2 one-to-many compositions with same entity messes with Table content

Hi

I have an entity CarTransaction with 2 one-to-many compositions as list of CarDocument, one is buyerDocuments other is sellerDocuments.

These 2 lists are computed at entity level by another class CarTransactionCalculator when one property of the CarTransaction changes.

Managed to reproduce the issue in the sample project attached. If you create through editor a

CarTransaction it will properly compute 1 seller doc and 1 buyer doc.

image

Then save and reopen item, now sellerDocs table and buyerDocs tables display all documents.

image

If you look in database, there is no such duplicate, this is only in the screen.

Then by changing a letter in label field, docs are recalculated, the duplicates disappear.

I think this is related to the fact there are 2 compositions with same target entity class CarDocument in CarTransaction.

EDIT : with a bit of debugging I saw taht it happens at load time, the CarTransaction loaded is already messed up, so I think the issue is in the query/fetch. Assumption : a single join is made to load all docs but then they are not dispatched between the 2 properties sellerDocs and buyerDocs.

Regards
Michael

comp2.zip (80.1 KB)

I’m pretty sure the case is expected behavior.

Then by changing a letter in label field, docs are recalculated, the duplicates disappear.

Because it’s handled manually in CarTransactionCalculator.

they are not dispatched between the 2 properties sellerDocs and buyerDocs

The same entity is used for both fields, and there is no way to determine which entities should be used for some field.

I’d suggest you to use two different entities for your fields.

Regards

Hi @tsarev

Indeed, I reached the same conclusion.

The properties buyerDocs and sellerDocs have no existence in the the concrete model in database. So there is only one relationship with CarDocument at this level.

I fixed that by having a single property ‘documents’ and adding an enum defining the recipient seller/buyer for the association, within CarDocument.

Which leads me to another question, I created 2 following methods in CarTransaction:

    @MetaProperty
    public List<CarDocument> getBuyerDocuments() {
        return Collections.unmodifiableList(getDocuments().stream().filter(d->d.getRecipient() == BUYER).collect(Collectors.toList()));
    }
    @MetaProperty
    public List<CarDocument> getSellerDocuments() {
        return Collections.unmodifiableList(getDocuments().stream().filter(d->d.getRecipient() == SELLER).collect(Collectors.toList()));
    }

How can I map these 2 read-only properties to 2 tables ?

I tried the following, setting 2 property data container in order to bind them to tables, but it does not work, because metaproperties are read-only.

<instance id="carTransactionDc"
                  class="com.company.comp2.entity.CarTransaction"
                  view="carTransaction-view">
            <loader id="carTransactionDl"/>
            <collection id="sellerDocumentsDc" property="sellerDocuments"/>
            <collection id="buyerDocumentsDc" property="buyerDocuments"/>
        </instance>

Regards
Michael

Just save new documents manually and update corresponding documents property, that will trigger meta-properties update

Ok, but this will prevent canceling edition.

If a new document is added for the transaction, respective tables should be updated, but user still have the choice to cancel edition.

I guess I will have to create data containers and update them myself when related CarTransaction instance changes, like below.

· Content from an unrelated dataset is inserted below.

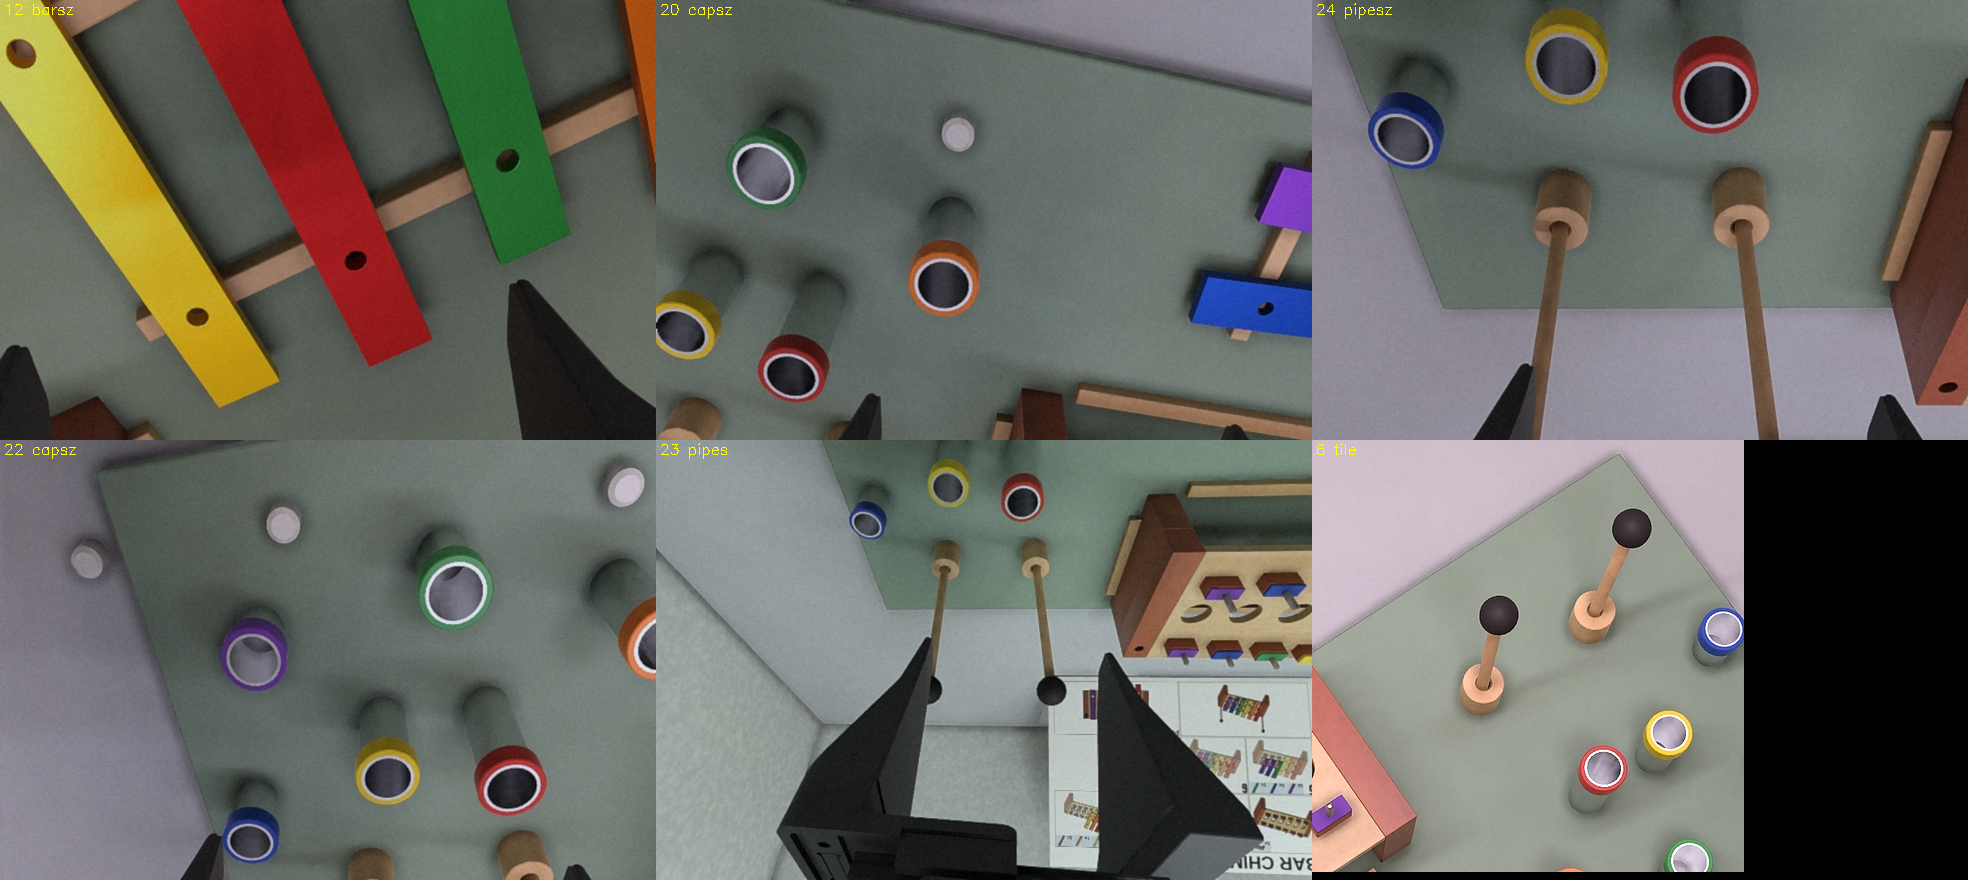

        <collection id="sellerDocumentsDc"
                    class="com.company.svp.entity.CarDocument"
                    view="carDocument-view">
        </collection>
        <collection id="buyerDocumentsDc"
                    class="com.company.svp.entity.CarDocument"
                    view="carDocument-view">
        </collection>
    @Subscribe(id = "carTransactionDc", target = Target.DATA_CONTAINER)
    public void onCarTransactionDcItemChange(InstanceContainer.ItemChangeEvent<CarTransaction> event) {
        [...]
        // calculated containers
        sellerDocumentsDc.getMutableItems().clear();
        sellerDocumentsDc.getMutableItems().addAll(getEditedEntity().getSellerDocuments());
        buyerDocumentsDc.getMutableItems().clear();
        buyerDocumentsDc.getMutableItems().addAll(getEditedEntity().getBuyerDocuments());
    }

It does the job but if you think there is better, I’m open.

Regards
Michael

Anyway the case requires some custom solution, but there are can exist several ones, so it depends on business logic or / and any other requirements.